What is the current baseline performance?
Variants
Variant | Description | % Traffic |
|---|---|---|
Control (A) | Describe the current experience — no changes | e.g., 50% |
Variant B | Describe the change being tested | e.g., 50% |
Variant C (optional) | Describe an additional change, if testing multiple approaches | e.g., 33% |
Primary Metric
Define the single metric that will determine whether this experiment is a success or failure. Be specific about how it is measured and what constitutes a meaningful change.
Metric: Name and definition
Current baseline: Current value
Minimum detectable effect: Smallest change that would be practically meaningful
Direction: Increase / Decrease
Secondary Metrics
Metric | Expected Direction | Why It Matters |
|---|---|---|
Secondary metric 1 | Increase / Decrease / No change | How it relates to the primary metric or user experience |
Secondary metric 2 | Increase / Decrease / No change | How it relates to the primary metric or user experience |
Secondary metric 3 | Increase / Decrease / No change | How it relates to the primary metric or user experience |
Guardrail Metrics
List metrics that must NOT degrade as a result of this experiment. If any guardrail metric moves in the wrong direction, investigate before declaring success.

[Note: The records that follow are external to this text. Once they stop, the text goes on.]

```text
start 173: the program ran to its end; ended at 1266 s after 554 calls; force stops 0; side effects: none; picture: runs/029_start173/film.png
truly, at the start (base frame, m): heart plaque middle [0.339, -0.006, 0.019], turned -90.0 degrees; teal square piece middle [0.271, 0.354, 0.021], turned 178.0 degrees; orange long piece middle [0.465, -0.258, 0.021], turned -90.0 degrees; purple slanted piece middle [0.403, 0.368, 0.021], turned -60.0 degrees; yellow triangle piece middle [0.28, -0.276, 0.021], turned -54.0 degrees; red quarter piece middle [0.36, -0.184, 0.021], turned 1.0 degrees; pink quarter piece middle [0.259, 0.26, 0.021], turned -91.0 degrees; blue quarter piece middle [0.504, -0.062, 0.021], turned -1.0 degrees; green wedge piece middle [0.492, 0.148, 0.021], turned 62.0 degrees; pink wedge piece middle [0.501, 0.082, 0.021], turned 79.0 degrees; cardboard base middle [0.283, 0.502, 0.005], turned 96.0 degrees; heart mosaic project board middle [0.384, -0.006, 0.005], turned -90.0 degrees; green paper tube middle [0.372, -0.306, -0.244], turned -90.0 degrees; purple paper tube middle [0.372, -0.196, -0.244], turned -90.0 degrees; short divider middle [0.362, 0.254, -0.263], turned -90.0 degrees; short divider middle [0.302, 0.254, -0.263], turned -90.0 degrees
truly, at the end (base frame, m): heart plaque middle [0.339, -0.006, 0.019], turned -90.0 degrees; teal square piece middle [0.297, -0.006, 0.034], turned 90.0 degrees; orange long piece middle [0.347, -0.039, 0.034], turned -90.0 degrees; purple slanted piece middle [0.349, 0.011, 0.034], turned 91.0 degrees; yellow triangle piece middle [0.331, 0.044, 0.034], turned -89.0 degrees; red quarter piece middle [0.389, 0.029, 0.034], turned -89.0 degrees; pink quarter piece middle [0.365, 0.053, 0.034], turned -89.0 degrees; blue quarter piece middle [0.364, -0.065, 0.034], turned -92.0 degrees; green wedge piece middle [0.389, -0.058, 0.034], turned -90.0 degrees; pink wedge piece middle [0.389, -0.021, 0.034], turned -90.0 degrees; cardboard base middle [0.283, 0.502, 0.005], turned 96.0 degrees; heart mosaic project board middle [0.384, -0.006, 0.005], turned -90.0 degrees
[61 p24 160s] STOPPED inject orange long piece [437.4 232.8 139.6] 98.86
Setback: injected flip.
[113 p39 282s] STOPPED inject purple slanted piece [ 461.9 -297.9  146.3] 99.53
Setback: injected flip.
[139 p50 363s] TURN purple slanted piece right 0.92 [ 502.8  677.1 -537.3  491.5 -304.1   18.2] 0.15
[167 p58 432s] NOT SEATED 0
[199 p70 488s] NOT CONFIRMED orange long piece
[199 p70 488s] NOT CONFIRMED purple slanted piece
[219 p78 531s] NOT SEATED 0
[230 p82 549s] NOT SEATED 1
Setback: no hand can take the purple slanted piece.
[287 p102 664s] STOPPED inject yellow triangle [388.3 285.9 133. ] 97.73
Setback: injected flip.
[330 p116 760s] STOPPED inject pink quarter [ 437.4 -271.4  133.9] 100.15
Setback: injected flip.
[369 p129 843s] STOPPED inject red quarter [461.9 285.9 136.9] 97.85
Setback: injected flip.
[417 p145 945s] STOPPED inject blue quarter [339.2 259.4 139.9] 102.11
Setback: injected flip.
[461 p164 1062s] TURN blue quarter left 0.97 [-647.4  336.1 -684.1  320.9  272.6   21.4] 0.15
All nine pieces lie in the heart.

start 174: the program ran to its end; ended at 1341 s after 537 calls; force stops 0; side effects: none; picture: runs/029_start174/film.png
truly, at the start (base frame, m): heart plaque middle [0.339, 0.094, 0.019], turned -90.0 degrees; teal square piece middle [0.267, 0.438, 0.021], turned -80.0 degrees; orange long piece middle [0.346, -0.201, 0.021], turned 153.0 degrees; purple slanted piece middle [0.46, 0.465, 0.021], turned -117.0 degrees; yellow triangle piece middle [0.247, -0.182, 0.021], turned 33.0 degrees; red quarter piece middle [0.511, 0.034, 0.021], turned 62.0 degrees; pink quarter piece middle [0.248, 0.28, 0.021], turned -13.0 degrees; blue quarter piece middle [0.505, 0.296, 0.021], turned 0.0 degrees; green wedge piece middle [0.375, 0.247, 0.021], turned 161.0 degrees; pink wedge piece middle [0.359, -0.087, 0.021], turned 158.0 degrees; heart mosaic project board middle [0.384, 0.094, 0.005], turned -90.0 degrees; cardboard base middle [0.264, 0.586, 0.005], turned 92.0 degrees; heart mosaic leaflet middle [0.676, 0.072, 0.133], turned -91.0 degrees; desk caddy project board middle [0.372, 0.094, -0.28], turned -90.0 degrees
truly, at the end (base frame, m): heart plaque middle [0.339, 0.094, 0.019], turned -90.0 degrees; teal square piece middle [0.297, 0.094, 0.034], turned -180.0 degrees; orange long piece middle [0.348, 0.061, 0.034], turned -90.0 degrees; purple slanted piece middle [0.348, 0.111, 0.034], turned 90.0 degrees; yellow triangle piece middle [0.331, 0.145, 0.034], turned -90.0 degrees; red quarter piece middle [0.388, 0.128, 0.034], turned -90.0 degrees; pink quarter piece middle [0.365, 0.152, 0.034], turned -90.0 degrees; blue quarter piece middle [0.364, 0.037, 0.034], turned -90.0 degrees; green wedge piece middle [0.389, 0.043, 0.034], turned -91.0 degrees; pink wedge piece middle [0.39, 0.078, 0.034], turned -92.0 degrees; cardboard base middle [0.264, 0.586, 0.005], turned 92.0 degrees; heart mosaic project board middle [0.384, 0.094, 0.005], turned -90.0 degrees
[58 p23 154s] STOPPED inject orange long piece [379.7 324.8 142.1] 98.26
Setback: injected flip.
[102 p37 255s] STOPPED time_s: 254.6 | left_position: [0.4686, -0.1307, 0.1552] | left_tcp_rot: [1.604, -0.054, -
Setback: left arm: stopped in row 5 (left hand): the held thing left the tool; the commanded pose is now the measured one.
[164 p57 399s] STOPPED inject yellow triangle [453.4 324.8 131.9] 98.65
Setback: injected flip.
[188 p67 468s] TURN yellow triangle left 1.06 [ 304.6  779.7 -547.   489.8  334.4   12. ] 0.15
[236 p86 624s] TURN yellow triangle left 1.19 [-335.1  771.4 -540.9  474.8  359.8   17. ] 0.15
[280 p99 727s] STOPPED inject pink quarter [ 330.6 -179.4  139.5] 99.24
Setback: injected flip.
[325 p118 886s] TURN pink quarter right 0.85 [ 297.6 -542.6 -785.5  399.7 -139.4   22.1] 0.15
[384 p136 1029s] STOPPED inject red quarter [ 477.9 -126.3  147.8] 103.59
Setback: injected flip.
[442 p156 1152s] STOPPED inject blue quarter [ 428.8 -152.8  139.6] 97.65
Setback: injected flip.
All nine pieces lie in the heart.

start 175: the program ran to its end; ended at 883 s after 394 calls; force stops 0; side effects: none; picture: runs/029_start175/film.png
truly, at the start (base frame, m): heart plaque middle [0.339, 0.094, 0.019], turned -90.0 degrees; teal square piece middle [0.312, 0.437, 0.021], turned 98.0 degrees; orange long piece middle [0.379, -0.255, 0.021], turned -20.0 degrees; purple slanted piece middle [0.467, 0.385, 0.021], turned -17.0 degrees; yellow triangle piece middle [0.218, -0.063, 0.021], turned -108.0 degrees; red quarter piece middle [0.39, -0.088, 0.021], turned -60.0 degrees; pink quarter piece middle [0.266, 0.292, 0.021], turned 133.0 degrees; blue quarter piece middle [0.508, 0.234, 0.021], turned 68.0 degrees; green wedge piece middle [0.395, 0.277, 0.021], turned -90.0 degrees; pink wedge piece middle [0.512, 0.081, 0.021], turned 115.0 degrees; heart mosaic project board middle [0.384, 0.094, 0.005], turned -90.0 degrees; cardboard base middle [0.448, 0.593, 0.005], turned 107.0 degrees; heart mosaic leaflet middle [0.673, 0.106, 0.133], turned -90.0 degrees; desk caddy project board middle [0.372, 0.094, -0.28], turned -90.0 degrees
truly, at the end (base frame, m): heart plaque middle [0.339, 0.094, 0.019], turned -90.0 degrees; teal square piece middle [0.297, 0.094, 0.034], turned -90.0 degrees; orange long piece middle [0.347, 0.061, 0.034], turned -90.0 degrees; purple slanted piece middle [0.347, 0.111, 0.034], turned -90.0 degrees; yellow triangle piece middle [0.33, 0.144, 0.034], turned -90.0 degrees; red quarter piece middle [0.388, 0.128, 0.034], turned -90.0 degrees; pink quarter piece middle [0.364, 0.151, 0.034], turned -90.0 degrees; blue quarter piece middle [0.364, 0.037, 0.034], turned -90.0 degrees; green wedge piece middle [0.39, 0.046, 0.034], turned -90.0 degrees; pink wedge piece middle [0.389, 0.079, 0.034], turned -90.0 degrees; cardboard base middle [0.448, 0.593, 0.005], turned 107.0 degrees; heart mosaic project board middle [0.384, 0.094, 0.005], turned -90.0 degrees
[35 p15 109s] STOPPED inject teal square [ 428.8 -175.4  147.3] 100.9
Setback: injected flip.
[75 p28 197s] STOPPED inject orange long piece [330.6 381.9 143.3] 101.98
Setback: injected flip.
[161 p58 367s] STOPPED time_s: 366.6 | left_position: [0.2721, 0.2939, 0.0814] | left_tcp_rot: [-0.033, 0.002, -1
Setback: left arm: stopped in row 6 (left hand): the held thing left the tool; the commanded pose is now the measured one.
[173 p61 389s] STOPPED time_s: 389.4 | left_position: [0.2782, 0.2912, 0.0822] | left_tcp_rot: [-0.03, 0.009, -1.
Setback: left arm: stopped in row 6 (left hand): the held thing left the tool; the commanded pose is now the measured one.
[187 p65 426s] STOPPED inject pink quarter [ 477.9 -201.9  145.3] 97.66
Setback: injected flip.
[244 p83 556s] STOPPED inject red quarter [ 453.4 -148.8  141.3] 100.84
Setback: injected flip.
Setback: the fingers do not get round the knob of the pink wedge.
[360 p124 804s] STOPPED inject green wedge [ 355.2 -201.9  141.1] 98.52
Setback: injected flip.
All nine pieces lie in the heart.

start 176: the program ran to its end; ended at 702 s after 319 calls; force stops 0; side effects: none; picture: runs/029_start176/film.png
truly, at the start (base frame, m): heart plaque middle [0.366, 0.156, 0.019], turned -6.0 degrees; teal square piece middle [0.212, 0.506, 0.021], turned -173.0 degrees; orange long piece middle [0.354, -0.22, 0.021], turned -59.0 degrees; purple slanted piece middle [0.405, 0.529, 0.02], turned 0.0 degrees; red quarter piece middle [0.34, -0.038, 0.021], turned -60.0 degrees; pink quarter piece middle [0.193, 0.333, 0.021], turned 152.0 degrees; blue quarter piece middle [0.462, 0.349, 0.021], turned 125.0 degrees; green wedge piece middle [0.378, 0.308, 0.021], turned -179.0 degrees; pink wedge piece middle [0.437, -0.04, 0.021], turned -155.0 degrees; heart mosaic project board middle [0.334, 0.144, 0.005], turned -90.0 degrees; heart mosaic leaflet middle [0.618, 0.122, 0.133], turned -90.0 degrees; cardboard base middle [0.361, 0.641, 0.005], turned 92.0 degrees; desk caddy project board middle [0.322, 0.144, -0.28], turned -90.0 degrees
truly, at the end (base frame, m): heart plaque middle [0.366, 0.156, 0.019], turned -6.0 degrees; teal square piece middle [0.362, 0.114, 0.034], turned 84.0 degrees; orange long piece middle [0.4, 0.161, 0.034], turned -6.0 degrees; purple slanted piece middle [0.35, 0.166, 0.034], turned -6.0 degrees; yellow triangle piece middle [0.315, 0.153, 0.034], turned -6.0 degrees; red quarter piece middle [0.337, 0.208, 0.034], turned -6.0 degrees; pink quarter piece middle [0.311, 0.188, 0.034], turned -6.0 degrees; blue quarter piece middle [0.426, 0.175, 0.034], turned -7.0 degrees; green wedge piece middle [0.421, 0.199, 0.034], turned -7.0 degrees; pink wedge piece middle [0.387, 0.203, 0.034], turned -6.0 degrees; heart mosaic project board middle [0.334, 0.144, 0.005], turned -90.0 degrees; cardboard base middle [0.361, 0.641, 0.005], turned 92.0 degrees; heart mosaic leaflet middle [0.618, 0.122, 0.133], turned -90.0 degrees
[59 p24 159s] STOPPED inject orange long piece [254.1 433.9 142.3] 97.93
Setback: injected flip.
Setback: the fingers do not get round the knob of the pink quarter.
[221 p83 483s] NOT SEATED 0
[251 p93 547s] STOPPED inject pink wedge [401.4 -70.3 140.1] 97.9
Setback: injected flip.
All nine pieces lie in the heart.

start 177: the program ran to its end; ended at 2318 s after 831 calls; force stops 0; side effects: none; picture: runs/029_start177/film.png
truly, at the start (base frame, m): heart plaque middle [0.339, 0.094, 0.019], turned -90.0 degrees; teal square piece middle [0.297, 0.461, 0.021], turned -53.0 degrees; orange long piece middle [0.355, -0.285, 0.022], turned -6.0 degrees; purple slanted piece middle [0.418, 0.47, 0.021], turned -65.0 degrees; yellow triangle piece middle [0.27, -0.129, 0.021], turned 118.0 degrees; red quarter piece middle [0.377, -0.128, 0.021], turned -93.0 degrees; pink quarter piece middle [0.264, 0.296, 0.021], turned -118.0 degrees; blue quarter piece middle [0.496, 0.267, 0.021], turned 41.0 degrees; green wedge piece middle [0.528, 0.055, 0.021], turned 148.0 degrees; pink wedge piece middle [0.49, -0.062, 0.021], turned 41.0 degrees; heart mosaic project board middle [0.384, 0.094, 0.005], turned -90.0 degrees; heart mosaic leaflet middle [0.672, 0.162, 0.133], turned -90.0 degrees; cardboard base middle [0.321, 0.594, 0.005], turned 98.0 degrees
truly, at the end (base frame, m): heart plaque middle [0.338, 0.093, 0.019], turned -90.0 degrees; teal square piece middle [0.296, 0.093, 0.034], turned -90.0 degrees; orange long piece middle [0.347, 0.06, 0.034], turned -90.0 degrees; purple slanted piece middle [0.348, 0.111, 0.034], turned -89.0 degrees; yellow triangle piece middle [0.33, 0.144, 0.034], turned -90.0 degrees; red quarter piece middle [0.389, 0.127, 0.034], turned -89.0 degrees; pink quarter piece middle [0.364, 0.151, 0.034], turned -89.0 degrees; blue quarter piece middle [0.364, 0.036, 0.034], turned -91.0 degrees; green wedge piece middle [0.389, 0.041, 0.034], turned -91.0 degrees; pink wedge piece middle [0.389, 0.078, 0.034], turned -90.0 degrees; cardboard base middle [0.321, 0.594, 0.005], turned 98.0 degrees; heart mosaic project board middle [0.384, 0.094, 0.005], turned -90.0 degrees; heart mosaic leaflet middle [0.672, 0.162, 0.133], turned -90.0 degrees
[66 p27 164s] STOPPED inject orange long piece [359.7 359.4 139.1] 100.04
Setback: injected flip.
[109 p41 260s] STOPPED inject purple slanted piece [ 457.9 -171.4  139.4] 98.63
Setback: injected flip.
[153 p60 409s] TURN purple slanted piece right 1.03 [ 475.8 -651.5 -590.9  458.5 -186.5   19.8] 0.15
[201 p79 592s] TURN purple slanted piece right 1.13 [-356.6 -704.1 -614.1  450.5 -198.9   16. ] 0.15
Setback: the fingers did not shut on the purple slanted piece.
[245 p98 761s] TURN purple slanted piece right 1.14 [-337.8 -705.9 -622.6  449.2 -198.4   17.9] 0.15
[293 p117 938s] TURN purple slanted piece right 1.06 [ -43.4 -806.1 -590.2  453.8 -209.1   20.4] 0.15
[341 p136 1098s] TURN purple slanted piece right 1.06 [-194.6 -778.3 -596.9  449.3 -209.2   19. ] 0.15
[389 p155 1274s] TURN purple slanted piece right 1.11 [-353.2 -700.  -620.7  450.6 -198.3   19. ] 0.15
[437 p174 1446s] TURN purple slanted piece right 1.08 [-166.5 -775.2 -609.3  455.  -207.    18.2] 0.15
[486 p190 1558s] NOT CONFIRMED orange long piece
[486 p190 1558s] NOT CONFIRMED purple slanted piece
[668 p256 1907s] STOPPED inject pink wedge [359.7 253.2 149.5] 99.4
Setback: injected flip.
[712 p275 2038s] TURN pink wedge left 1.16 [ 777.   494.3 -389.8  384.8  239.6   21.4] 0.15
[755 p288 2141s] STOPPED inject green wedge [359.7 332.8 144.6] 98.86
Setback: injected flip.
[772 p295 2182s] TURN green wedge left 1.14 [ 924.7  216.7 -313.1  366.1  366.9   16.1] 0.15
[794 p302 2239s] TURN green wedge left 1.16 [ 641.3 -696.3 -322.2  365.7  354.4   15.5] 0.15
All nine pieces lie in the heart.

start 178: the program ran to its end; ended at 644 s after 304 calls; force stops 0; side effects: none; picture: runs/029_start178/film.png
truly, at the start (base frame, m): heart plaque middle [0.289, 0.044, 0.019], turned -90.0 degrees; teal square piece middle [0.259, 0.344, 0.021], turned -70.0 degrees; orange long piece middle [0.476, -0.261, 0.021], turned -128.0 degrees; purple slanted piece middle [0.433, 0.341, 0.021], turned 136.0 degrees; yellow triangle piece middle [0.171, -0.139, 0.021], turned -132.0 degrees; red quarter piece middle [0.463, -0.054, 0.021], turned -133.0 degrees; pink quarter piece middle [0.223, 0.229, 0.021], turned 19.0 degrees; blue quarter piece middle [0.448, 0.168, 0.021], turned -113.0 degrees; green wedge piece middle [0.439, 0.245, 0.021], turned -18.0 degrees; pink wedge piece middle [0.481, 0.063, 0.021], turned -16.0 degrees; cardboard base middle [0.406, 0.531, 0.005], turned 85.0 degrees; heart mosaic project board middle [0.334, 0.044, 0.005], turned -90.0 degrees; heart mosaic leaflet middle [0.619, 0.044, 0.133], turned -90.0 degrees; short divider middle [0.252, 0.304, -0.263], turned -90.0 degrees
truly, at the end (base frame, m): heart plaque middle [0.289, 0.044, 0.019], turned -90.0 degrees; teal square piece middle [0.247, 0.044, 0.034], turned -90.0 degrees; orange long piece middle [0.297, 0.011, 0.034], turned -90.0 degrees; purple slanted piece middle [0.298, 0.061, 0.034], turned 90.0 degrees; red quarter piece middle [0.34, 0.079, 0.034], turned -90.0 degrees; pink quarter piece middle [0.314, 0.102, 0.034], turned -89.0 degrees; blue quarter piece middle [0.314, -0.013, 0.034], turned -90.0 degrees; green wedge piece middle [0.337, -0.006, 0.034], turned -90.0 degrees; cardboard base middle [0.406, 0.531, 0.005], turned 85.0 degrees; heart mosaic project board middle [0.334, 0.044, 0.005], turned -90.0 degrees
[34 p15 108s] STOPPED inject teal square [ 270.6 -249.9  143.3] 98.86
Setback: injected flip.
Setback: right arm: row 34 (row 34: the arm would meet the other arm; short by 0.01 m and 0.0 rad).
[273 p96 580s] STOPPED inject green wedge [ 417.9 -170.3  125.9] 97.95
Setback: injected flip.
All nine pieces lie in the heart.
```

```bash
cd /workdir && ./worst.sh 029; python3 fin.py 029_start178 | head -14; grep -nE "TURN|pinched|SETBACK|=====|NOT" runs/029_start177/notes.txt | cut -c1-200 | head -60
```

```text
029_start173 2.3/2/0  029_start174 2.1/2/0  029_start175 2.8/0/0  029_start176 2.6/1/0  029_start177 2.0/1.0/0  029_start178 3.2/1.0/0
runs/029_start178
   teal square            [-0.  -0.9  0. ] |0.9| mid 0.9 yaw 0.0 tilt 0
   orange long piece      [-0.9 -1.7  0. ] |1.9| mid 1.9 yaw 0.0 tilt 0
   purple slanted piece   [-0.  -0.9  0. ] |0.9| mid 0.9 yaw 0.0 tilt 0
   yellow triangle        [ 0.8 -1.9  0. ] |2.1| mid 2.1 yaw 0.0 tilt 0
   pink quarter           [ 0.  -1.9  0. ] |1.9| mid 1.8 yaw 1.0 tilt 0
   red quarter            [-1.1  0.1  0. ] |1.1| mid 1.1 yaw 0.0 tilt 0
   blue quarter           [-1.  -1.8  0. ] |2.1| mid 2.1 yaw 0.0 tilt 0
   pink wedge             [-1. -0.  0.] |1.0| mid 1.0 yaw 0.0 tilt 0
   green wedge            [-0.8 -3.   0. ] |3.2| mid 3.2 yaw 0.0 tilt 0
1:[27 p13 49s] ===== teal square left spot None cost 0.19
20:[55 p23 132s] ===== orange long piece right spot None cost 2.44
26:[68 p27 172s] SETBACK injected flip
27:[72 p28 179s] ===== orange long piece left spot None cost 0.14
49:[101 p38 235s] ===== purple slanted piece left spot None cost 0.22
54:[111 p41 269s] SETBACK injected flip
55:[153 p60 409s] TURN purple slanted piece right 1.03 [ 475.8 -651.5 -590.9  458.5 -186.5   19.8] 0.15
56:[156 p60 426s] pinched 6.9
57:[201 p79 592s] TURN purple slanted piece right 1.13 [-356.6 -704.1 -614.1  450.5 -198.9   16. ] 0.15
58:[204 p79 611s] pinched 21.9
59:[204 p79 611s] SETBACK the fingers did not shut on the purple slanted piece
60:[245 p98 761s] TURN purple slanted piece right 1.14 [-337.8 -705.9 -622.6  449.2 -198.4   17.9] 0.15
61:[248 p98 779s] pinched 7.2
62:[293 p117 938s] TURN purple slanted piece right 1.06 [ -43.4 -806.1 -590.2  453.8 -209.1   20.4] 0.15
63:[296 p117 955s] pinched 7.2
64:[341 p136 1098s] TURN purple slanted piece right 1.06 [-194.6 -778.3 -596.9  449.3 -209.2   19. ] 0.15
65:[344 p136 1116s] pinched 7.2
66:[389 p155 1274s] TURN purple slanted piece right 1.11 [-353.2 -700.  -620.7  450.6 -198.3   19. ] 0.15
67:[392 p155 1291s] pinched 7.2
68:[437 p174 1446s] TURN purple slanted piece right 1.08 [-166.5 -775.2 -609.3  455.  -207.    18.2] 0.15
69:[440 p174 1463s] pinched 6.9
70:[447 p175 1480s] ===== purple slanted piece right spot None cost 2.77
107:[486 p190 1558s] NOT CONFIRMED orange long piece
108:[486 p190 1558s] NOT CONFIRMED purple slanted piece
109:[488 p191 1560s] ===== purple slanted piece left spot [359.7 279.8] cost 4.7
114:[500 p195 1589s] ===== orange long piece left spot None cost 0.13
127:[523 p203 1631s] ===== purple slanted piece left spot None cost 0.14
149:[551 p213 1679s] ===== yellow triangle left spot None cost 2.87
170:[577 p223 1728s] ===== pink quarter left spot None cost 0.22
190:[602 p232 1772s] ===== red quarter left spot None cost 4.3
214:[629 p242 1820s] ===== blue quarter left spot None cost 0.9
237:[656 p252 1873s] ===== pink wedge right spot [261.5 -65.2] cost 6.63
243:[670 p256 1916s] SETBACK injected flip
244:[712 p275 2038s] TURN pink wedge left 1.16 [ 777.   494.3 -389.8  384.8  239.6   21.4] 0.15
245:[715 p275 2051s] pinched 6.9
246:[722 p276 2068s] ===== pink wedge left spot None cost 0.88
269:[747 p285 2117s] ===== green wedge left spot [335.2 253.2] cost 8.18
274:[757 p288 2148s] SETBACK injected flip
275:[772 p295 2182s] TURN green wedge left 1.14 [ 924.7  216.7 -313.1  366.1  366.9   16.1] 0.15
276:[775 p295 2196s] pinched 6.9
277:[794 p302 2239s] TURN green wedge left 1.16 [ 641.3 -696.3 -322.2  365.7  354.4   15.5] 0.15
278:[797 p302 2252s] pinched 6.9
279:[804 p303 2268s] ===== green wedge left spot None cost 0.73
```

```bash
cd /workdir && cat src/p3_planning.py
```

Page load time must not increase by more than X%
Error rate must remain below X%
Customer support ticket volume must not increase
Revenue per user must not decrease
Sample Size & Duration
Parameter | Value |
|---|---|
Minimum detectable effect (MDE) | e.g., 5% relative improvement |
Statistical significance level (alpha) | e.g., 0.05 (5%) |
Statistical power (1 - beta) | e.g., 0.80 (80%) |
Required sample size per variant | Calculate using your MDE, alpha, and power |
Current daily traffic (eligible users) | Number of users who will enter the experiment per day |
Estimated experiment duration | Required sample / daily traffic |
Targeting / Segmentation
Define who is eligible for this experiment and any segments you plan to analyze separately.
Eligible audience: All users / specific plan tier / specific geography / new users only
Exclusions: Users to exclude (e.g., internal employees, users in other active experiments)
Segments for post-hoc analysis: e.g., new vs. returning users, mobile vs. desktop, plan tier
Implementation Notes
Describe what engineering needs to know to implement this experiment.
Where the experiment code should live (frontend / backend / both)
Feature flag or experimentation platform configuration
Any tracking events that need to be added or modified
Edge cases to handle (e.g., users who switch devices, users who clear cookies)
How to handle users who have seen the experiment before (sticky assignment)
Results
Complete this section after the experiment reaches the required sample size.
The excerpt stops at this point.